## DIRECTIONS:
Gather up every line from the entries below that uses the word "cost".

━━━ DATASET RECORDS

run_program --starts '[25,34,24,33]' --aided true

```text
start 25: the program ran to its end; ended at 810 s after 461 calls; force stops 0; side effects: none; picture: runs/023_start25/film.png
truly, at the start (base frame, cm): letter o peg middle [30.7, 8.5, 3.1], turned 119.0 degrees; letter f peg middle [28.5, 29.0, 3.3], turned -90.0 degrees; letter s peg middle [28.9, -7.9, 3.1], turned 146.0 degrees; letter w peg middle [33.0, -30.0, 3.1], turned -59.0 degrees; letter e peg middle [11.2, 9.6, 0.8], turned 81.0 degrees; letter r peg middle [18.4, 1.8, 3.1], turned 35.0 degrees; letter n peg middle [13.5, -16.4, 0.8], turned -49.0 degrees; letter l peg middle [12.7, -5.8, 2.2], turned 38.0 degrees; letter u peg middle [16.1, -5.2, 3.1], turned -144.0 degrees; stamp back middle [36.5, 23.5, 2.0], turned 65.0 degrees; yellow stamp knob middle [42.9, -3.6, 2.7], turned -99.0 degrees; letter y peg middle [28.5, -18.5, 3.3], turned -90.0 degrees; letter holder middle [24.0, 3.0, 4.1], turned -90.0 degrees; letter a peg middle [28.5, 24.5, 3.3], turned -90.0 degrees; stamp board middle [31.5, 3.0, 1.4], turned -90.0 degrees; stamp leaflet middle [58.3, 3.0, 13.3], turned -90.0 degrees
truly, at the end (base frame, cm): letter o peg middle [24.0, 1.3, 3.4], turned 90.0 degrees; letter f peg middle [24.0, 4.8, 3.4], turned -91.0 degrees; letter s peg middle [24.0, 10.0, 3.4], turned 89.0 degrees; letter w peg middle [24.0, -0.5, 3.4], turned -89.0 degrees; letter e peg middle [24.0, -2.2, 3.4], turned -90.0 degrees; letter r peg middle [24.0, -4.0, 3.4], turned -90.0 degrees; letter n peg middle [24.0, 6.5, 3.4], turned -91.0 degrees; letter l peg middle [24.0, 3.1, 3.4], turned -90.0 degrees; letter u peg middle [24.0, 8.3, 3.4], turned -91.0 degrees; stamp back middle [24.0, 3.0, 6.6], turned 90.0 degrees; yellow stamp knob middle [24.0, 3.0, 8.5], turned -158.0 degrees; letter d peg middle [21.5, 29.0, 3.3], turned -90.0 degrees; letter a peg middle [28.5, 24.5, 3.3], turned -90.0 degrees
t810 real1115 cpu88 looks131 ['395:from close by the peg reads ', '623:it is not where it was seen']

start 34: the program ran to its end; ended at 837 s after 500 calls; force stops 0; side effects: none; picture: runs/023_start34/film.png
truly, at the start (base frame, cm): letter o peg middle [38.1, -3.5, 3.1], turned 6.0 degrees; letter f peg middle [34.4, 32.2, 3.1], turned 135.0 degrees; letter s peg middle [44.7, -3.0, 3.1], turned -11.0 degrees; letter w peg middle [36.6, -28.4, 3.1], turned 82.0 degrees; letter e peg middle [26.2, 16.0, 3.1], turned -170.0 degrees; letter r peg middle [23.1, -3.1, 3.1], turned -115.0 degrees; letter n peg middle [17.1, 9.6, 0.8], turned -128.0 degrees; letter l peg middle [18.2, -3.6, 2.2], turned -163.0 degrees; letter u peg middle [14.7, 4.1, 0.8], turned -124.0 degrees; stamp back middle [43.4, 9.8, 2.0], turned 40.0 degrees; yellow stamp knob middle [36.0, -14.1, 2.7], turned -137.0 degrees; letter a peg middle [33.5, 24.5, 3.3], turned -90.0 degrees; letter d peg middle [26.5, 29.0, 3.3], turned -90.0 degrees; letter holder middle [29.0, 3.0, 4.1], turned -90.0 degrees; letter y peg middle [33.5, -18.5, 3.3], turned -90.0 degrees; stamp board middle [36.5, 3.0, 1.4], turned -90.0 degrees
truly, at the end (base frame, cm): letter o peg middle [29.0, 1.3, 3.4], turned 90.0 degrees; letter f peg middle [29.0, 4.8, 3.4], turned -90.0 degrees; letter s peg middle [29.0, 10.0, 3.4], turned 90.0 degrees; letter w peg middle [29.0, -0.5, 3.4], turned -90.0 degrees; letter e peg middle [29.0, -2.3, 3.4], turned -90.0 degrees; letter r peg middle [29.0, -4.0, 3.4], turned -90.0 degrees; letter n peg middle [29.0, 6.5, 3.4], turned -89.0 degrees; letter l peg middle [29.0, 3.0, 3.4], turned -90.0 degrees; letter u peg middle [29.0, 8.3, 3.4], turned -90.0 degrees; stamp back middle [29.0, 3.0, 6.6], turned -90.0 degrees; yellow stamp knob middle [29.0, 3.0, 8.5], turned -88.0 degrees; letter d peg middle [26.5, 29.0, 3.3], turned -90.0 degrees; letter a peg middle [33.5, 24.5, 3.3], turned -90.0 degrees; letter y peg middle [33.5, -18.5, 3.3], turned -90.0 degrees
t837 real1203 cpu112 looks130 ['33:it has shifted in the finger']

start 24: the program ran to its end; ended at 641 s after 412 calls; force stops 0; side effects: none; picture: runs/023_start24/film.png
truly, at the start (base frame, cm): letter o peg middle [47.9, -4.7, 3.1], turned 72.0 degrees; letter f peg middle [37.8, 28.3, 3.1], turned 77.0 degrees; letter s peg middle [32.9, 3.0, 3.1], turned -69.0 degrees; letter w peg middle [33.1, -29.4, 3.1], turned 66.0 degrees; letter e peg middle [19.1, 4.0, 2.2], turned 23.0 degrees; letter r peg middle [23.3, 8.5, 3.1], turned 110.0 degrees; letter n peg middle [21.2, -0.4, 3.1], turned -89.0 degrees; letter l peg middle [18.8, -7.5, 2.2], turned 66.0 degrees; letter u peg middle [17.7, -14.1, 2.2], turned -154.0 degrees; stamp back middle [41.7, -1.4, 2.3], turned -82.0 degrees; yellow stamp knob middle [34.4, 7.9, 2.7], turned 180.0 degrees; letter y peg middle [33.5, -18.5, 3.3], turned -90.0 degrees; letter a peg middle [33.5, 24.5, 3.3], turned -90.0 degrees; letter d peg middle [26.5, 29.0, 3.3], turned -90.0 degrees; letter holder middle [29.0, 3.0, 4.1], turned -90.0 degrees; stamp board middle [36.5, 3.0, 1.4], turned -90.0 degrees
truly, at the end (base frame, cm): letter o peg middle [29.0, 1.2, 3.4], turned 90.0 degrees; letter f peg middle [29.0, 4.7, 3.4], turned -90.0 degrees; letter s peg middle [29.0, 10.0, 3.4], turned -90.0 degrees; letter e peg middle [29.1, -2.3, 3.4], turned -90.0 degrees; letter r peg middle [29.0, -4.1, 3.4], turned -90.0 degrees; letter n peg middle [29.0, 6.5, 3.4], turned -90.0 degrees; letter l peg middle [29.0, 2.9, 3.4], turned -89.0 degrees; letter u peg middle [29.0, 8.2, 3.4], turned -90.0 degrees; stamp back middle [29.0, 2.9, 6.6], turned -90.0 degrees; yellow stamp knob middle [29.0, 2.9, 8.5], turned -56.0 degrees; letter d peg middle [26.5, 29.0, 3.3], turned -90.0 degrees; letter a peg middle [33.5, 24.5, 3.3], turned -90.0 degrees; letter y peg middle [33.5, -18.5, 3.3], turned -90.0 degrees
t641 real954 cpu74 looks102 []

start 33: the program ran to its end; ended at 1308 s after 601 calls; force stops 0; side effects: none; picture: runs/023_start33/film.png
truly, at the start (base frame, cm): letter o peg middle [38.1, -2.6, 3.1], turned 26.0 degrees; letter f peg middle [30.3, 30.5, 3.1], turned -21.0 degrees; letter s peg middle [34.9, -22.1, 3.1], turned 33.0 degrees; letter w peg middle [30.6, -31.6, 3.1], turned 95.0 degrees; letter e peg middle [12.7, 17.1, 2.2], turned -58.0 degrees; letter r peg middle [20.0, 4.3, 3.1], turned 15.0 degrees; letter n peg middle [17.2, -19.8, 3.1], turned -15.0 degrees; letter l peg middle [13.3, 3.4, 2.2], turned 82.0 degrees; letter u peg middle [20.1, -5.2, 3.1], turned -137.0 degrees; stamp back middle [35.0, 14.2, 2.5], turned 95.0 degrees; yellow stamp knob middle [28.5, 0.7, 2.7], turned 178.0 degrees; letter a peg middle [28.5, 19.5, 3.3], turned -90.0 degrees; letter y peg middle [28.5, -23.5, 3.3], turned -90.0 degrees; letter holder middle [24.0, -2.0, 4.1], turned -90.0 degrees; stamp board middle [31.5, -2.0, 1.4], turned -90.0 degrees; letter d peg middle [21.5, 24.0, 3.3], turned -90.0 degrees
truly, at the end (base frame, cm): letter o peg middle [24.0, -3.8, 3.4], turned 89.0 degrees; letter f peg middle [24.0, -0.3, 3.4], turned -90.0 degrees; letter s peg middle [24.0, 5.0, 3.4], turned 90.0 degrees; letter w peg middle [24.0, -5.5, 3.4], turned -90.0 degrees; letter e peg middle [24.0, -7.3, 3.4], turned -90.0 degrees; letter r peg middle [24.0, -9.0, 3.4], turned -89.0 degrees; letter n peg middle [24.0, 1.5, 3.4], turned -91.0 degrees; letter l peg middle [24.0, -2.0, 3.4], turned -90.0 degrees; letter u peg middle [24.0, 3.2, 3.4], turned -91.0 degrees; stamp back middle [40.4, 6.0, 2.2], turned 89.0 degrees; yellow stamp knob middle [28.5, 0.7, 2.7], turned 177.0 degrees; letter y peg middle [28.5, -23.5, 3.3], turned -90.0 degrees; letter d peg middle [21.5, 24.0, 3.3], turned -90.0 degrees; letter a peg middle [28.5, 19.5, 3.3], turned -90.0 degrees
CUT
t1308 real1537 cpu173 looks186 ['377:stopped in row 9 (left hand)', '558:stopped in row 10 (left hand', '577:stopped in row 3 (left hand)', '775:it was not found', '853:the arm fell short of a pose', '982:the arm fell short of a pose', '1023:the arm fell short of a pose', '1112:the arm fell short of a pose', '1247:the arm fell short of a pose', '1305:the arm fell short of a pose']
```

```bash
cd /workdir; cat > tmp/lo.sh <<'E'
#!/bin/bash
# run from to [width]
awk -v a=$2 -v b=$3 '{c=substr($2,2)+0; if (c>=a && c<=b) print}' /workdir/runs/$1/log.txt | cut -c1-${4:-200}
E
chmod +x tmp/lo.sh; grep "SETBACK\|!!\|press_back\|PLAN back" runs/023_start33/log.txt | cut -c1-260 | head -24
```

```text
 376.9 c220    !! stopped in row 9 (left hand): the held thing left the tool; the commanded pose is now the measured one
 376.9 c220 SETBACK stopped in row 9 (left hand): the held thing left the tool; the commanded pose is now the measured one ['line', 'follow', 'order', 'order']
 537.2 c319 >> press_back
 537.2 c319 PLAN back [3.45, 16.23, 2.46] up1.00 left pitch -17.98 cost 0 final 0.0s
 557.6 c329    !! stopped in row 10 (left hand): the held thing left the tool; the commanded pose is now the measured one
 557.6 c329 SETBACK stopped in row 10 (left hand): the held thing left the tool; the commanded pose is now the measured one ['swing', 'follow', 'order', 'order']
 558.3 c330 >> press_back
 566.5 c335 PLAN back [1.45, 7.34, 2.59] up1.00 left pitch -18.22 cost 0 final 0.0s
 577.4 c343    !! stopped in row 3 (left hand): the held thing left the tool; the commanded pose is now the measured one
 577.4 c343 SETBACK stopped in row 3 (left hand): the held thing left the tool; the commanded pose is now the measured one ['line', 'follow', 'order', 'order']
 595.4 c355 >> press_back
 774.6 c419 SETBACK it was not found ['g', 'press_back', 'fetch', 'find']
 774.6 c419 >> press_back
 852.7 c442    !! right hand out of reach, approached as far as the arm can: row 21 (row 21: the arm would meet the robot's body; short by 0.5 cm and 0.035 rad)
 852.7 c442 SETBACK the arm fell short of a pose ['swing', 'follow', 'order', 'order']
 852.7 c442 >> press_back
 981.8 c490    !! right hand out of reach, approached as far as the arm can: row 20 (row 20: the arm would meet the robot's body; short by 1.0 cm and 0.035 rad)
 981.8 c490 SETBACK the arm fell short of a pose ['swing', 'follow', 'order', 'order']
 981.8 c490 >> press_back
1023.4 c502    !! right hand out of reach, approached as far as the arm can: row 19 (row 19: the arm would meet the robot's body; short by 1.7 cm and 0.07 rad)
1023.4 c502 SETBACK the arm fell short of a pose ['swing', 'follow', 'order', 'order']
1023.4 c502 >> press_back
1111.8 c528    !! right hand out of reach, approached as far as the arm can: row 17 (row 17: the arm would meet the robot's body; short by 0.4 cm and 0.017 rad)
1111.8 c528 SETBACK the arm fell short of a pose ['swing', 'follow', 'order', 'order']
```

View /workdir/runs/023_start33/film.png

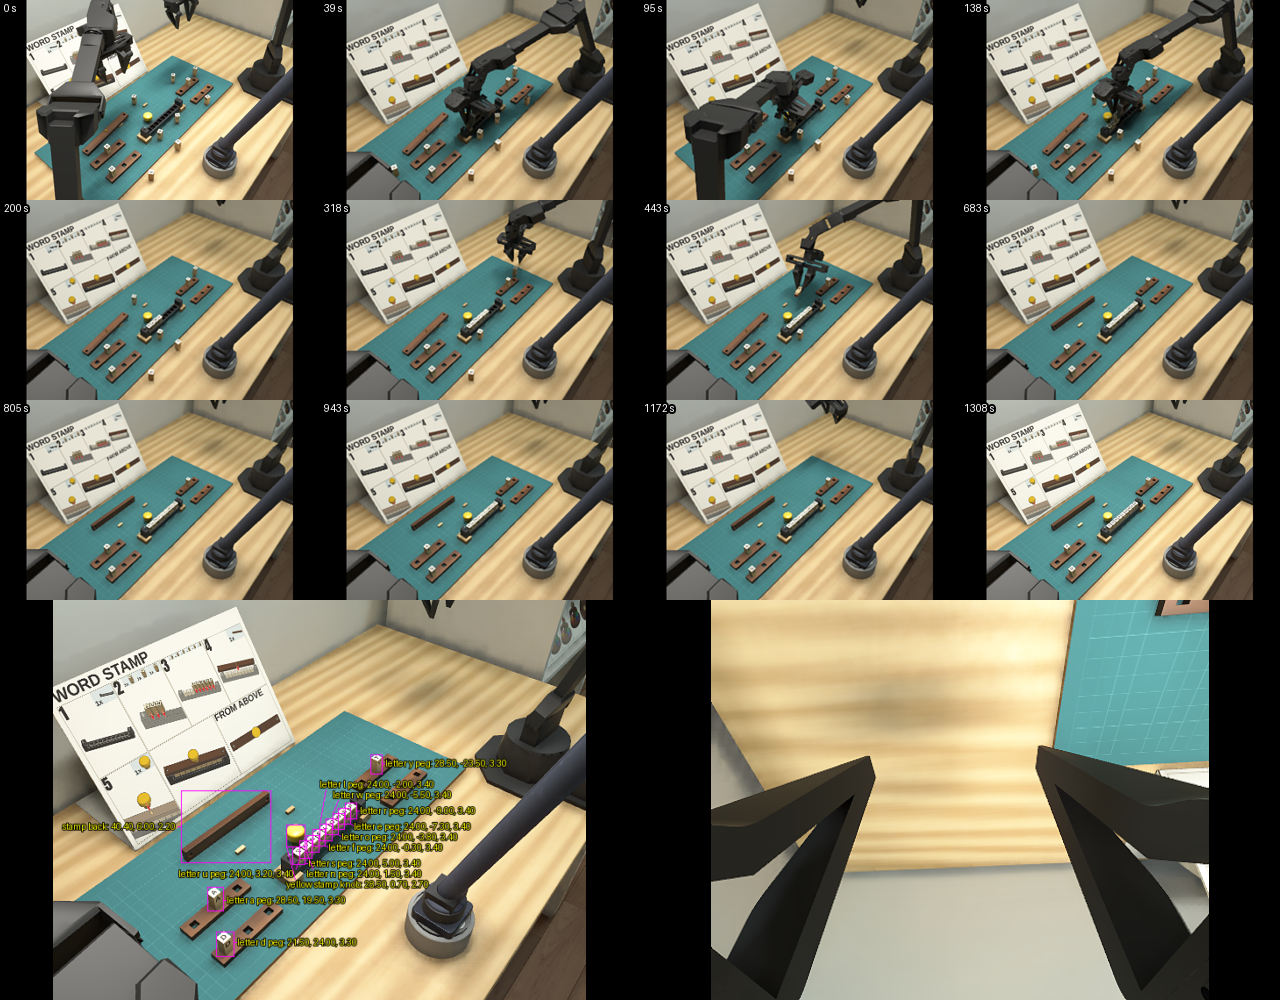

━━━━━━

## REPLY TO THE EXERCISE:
 537.2 c319 PLAN back [3.45, 16.23, 2.46] up1.00 left pitch -17.98 cost 0 final 0.0s
 566.5 c335 PLAN back [1.45, 7.34, 2.59] up1.00 left pitch -18.22 cost 0 final 0.0s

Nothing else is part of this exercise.